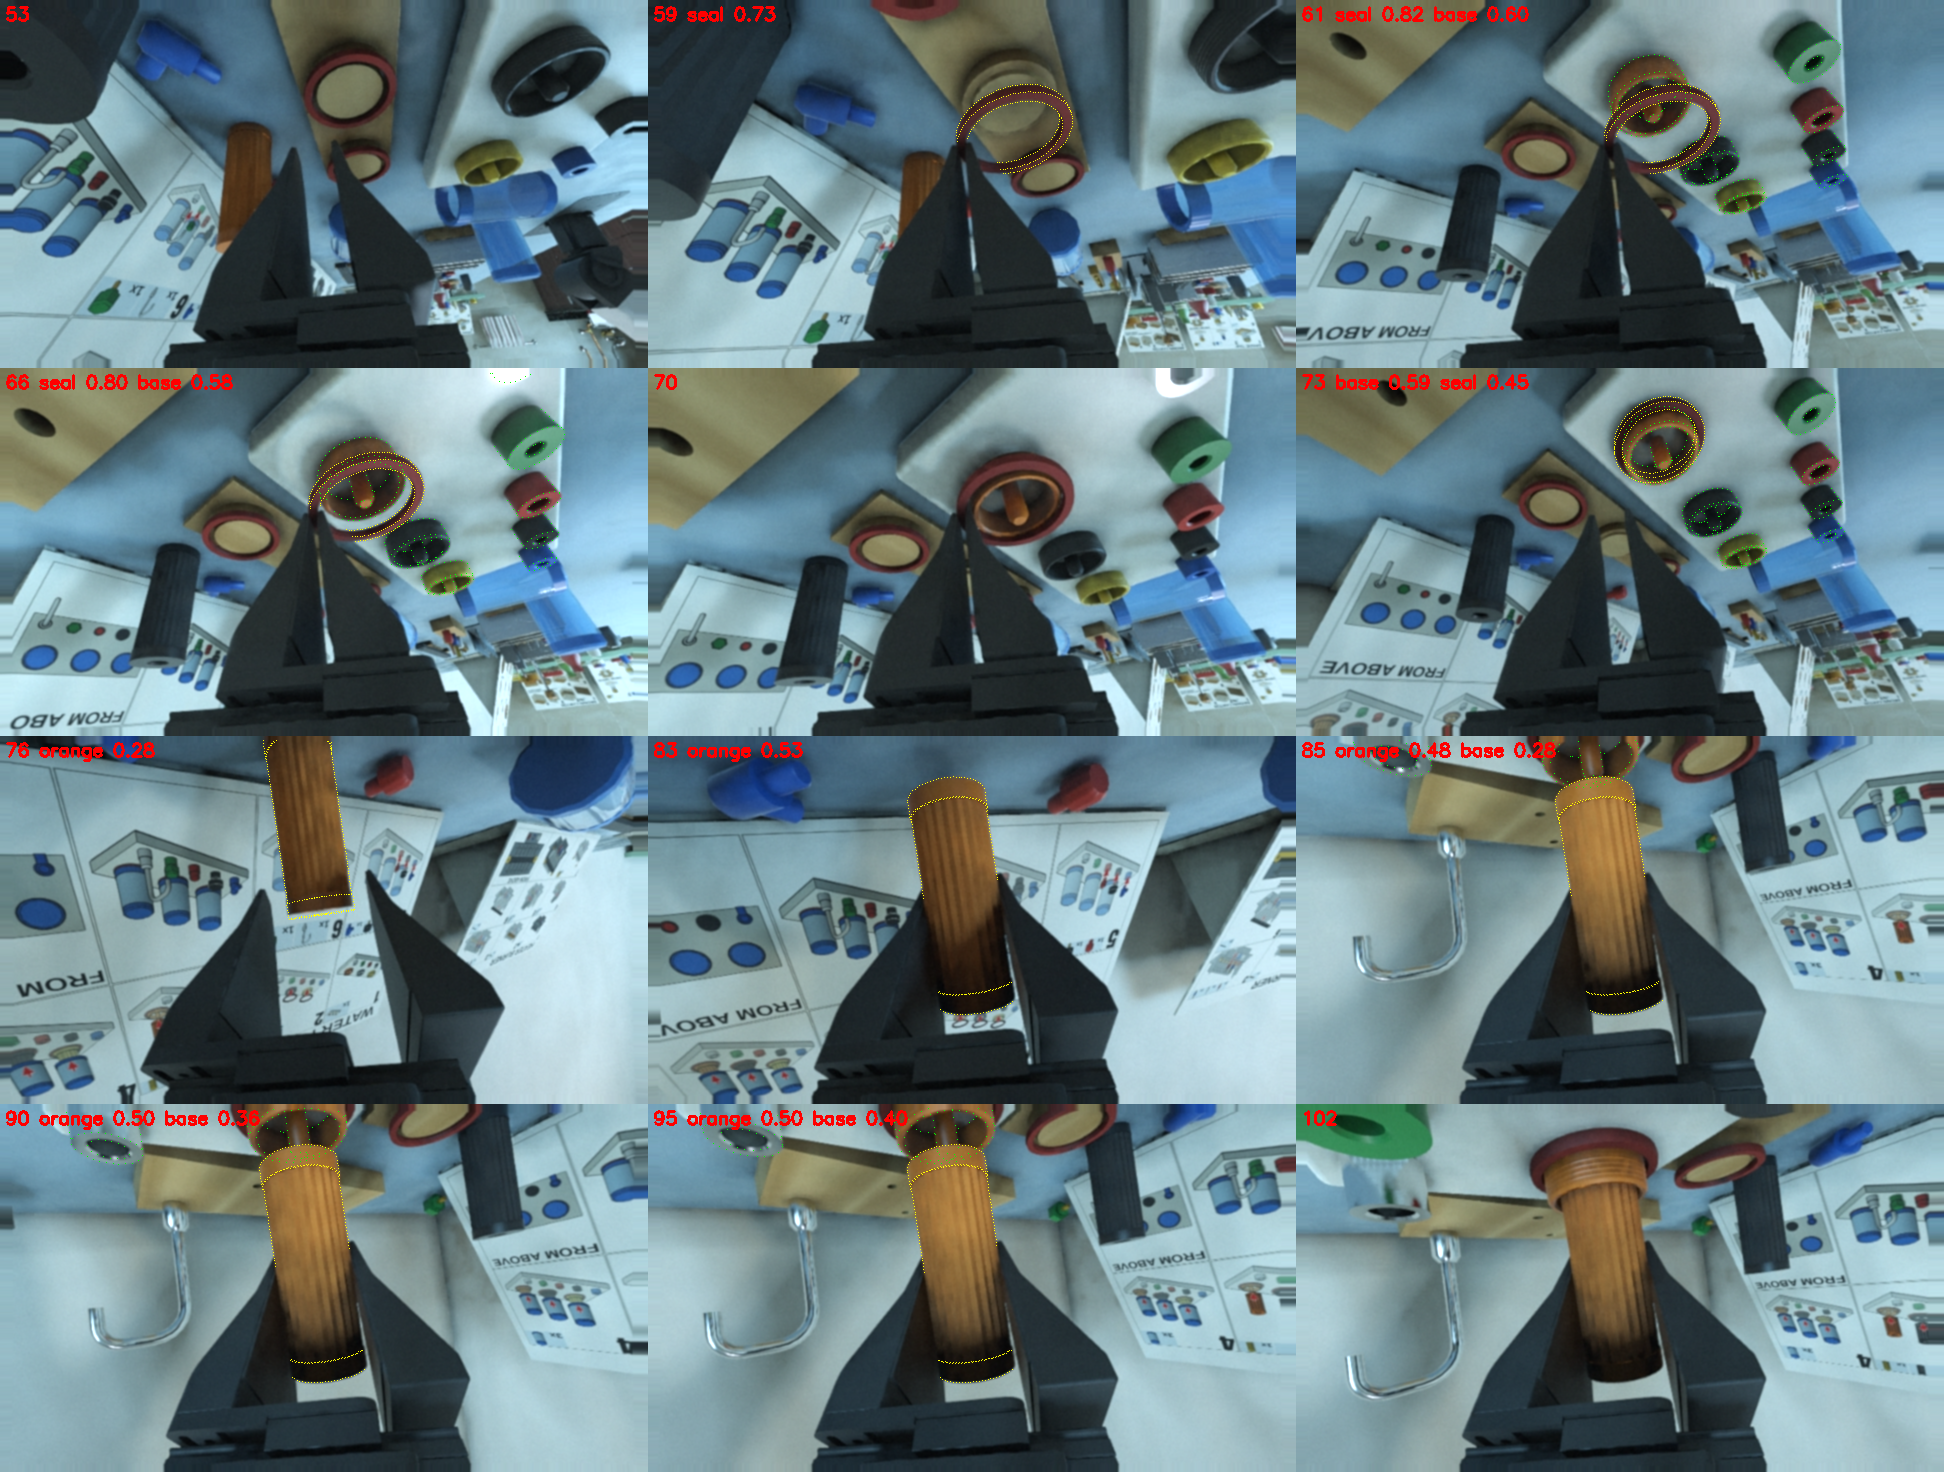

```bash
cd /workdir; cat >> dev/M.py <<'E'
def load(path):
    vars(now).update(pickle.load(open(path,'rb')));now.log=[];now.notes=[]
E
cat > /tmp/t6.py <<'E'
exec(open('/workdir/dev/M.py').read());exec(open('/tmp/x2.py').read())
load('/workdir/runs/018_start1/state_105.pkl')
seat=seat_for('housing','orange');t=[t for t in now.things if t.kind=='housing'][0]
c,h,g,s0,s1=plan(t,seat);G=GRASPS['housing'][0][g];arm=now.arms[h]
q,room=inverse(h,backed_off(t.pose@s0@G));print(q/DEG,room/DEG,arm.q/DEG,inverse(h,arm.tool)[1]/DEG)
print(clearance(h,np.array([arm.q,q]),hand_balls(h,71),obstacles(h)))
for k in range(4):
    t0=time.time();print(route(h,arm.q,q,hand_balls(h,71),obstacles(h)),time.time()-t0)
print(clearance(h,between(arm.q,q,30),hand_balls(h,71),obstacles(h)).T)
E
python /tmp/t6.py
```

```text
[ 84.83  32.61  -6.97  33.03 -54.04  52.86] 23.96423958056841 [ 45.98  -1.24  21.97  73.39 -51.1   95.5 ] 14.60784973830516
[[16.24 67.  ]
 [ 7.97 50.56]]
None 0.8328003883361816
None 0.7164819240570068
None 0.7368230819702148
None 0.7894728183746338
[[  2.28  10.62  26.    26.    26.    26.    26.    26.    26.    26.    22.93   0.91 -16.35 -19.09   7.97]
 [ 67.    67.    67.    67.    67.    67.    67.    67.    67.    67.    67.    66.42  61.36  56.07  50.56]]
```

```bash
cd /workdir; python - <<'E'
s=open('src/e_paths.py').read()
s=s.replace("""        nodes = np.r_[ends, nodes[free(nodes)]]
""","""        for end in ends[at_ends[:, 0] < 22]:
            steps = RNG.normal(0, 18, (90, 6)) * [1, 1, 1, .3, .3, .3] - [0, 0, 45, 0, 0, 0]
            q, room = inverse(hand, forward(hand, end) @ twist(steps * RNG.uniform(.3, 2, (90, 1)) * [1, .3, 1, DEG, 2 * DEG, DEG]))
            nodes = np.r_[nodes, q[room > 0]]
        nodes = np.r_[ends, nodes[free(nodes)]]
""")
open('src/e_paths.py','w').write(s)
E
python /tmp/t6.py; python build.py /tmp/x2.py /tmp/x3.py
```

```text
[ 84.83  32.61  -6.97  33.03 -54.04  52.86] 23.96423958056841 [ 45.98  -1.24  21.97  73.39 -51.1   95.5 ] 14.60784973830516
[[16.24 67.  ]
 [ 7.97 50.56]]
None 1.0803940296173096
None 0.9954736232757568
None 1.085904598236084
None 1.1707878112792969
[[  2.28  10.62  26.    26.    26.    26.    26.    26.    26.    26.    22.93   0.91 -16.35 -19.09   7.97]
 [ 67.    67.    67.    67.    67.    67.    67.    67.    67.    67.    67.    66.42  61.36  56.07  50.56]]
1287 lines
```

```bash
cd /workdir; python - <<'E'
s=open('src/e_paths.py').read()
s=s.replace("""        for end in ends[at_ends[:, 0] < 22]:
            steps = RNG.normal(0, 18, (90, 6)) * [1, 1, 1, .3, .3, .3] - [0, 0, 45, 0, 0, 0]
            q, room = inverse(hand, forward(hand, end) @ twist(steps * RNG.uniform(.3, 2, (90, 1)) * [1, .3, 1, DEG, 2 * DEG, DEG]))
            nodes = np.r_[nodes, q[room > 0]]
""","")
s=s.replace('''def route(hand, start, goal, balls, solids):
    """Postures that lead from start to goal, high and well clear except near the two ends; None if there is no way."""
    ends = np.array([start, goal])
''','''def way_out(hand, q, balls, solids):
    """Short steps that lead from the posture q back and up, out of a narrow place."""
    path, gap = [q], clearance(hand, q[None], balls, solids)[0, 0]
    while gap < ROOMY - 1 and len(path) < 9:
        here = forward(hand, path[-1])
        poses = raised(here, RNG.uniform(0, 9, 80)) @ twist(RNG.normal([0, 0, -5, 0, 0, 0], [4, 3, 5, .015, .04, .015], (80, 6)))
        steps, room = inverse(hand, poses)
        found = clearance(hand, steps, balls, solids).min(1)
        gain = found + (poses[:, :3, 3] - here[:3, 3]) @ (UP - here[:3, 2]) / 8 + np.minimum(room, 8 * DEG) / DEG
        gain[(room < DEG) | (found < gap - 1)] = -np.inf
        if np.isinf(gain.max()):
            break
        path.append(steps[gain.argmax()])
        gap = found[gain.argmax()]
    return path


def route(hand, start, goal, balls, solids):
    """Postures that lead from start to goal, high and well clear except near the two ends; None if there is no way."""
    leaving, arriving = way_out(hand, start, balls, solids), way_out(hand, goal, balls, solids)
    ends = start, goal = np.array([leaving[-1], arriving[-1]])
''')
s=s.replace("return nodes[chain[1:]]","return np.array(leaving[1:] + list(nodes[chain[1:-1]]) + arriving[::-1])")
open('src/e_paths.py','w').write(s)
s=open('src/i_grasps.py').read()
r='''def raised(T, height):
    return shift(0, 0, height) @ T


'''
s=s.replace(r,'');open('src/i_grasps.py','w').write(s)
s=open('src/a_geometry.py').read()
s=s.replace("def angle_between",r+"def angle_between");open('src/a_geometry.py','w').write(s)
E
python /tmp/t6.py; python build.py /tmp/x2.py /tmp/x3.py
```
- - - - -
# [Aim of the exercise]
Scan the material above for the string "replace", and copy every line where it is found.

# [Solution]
s=s.replace("""        nodes = np.r_[ends, nodes[free(nodes)]]
s=s.replace("""        for end in ends[at_ends[:, 0] < 22]:
s=s.replace('''def route(hand, start, goal, balls, solids):
s=s.replace("return nodes[chain[1:]]","return np.array(leaving[1:] + list(nodes[chain[1:-1]]) + arriving[::-1])")
s=s.replace(r,'');open('src/i_grasps.py','w').write(s)
s=s.replace("def angle_between",r+"def angle_between");open('src/a_geometry.py','w').write(s)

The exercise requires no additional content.